Auferstehung





AUFERSTEHUNG

Wenn ich glauben müsste, mein Gott,

dass du dir das ausgedacht hast, was uns gerade widerfährt,

wenn ich glauben müsste, dass es Absicht von dir ist uns so zu plagen,

wenn ich glauben müsste, es mache dir nichts aus,

Kinder in noch stärkerer Lebensgefahr zu wissen, weil sie gerade eine Chemotherapie durchmachen und von daher besonders anfällig sind für dieses Virus,

dass Alte, die die Last ihres Lebens tragen und davon gezeichnet sind, einsam ersticken, weil niemand zu ihnen darf und die Wenigen in ihrer Nähe hoffnungsvoll überfordert sind,

dass Völker an den Rand des Ruins geraten, weil ihre Wirtschaftskreisläufe zusammenbrechen und der Kampf gegen ein Virus alle Ressourcen verschlingt,

dann würde es schwierig für mich, dich Vater zu nennen.

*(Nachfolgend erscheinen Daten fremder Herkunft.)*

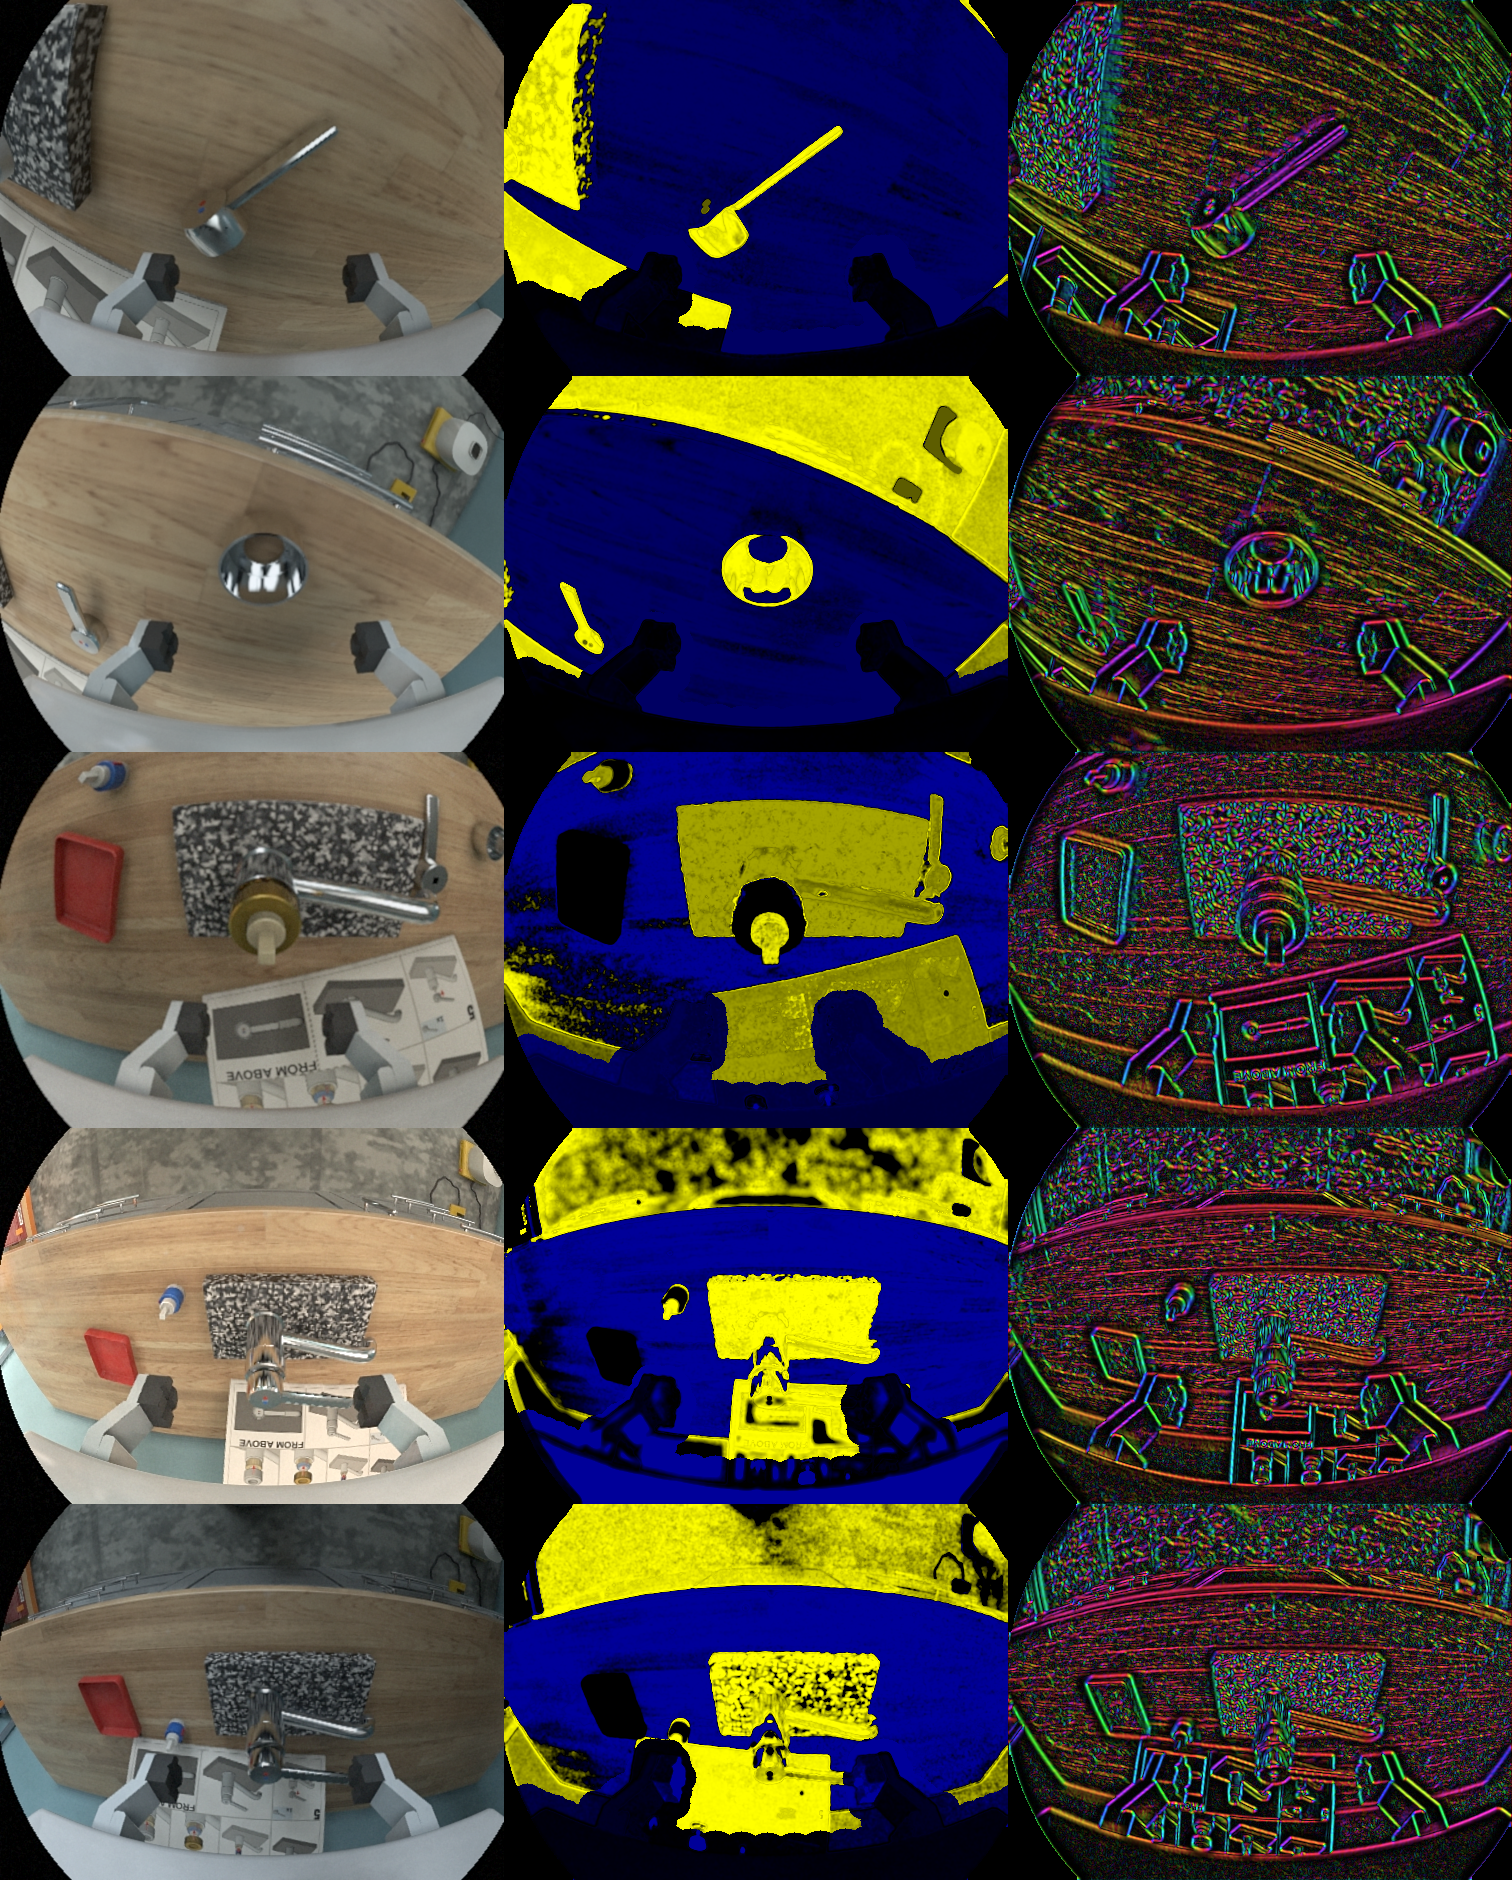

Ich kann mir gut vorstellen, dass du manchmal über uns lächelst, wie Väter halt lächeln, wenn Kinder in ihrem Spiel oder Wahn sich aufführen, als ob sie die seien, die alles am Laufen halten.

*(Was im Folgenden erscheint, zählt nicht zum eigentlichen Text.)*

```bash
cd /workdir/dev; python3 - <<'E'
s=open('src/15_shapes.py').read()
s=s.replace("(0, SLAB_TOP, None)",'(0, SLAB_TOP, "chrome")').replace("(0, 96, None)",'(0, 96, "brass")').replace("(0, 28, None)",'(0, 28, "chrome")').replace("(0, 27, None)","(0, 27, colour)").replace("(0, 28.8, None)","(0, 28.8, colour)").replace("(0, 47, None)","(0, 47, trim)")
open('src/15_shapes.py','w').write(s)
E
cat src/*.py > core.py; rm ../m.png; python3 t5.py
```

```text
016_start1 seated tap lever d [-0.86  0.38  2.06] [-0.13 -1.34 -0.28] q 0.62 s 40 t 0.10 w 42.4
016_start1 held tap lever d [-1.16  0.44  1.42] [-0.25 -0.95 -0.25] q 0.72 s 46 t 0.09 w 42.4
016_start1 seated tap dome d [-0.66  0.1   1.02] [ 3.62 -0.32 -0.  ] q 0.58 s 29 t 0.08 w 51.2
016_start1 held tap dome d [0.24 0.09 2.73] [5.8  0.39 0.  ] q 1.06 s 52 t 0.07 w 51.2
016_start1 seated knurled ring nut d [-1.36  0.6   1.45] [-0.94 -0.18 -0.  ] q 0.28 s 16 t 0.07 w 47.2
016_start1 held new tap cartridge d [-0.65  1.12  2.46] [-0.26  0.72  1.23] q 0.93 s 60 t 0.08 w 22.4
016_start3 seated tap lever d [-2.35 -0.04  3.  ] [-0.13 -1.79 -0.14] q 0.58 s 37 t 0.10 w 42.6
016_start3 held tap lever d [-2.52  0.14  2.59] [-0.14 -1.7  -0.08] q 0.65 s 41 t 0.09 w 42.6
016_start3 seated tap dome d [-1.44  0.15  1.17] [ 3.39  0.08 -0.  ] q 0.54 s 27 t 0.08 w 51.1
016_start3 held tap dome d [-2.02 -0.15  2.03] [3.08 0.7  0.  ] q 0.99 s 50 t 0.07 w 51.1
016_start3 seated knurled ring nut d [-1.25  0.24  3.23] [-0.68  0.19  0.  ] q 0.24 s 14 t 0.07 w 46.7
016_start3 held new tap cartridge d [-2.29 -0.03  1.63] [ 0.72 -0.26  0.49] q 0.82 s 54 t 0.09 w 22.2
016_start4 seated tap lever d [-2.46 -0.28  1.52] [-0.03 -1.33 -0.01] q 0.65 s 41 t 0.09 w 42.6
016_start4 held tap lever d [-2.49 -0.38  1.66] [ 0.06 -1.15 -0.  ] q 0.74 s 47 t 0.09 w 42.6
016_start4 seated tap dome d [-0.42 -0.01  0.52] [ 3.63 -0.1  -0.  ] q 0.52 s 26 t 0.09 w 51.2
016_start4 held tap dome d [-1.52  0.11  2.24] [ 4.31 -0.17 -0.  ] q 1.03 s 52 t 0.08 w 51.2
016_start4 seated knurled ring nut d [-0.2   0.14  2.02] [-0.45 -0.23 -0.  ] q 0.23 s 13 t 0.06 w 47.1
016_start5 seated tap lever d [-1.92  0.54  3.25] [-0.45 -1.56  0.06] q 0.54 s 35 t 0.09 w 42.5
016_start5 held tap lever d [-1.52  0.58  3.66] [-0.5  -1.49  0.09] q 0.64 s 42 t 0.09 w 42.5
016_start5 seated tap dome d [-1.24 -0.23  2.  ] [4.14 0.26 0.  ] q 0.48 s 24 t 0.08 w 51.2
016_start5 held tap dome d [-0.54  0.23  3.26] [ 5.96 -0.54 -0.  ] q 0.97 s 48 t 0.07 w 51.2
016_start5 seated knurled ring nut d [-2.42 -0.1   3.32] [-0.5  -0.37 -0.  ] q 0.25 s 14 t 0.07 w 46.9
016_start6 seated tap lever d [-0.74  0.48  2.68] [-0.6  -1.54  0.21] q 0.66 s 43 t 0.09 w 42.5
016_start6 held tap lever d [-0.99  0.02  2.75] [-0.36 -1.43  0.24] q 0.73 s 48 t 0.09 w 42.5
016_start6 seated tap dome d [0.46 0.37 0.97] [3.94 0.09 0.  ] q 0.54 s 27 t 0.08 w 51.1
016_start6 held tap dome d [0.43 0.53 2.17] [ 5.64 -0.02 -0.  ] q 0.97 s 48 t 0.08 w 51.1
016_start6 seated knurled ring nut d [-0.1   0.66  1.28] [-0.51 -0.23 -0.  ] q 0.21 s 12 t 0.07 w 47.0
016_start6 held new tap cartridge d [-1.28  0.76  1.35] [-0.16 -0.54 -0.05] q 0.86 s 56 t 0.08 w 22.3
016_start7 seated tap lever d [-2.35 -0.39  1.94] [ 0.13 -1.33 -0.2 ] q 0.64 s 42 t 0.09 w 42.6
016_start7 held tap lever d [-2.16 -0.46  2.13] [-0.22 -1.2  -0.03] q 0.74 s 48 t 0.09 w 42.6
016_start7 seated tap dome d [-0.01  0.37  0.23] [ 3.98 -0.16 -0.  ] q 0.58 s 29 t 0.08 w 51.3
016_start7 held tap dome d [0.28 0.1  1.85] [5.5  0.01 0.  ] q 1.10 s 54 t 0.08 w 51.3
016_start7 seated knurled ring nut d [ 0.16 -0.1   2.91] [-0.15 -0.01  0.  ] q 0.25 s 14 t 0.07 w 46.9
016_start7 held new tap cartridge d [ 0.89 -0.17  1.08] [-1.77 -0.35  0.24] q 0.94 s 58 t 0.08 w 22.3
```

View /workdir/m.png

Ich kann mir auch gut vorstellen, dass du zornig bist über Leute, die alles daransetzen, schon die Erinnerung an dich aus der Welt zu schaffen und kein anderes Ziel haben, sei es aus Dummheit, aus Hochmut, aus Machtgier oder Gewinnstreben, sich als die Herren dieser Welt aufzuspielen. Ja, das kann ich mir gut vorstellen, dass du sehr zornig bist auf solches Denken und Tun.

Dabei sind wir doch alle Kinder und Geschöpfe.

Aber – willst du wirklich alle gleichermaßen plagen – auch die Kleinen und Schwachen und die, die es doch nur ein wenig schön haben wollen im Leben – so viele Milliarden Menschen?

Wenn ich nicht glauben könnte, dass du anders bist, ich könnte wohl nicht glauben.

Ich sehe doch, wie dein Christus blutet! Ich lese doch, wie er ringt – unter Tränen und Schweiß. Und ich nehme wahr, wie er – Jesus, der Menschensohn – eine unendliche Verlassenheit erfährt. Und ich soll glauben, dass dich das in keiner Weise berührt? Dann hätten doch die recht, die sich Holz und Stein nehmen und Bilder und Statuen daraus machen. Die fühlen nichts, die sehen nichts, die hören auch nichts. Aber so bist du nicht!

In Christus hast du am Kreuz gelitten, in Christus bist du, mein Gott, gestorben - in Christus war die Welt für eine kurze Zeit Gott los. Aber nur bis zum Ostermorgen. Seitdem fühlt sich kein Leiden weniger schmerzlich an, aber es hat alles einen Sinn bekommen. Teilzuhaben am Leiden – wo auch immer und wie auch immer – auch das verbindet uns mit dir, Gott.

Wenn du, Gott, da bist wo Menschen leiden, dann dürfen Menschen glauben, dass sie da sein werden, wo Gott lebt. Dann dürfen wir glauben, dass es weitergeht – das Leben – immer weiter, für immer und ewig.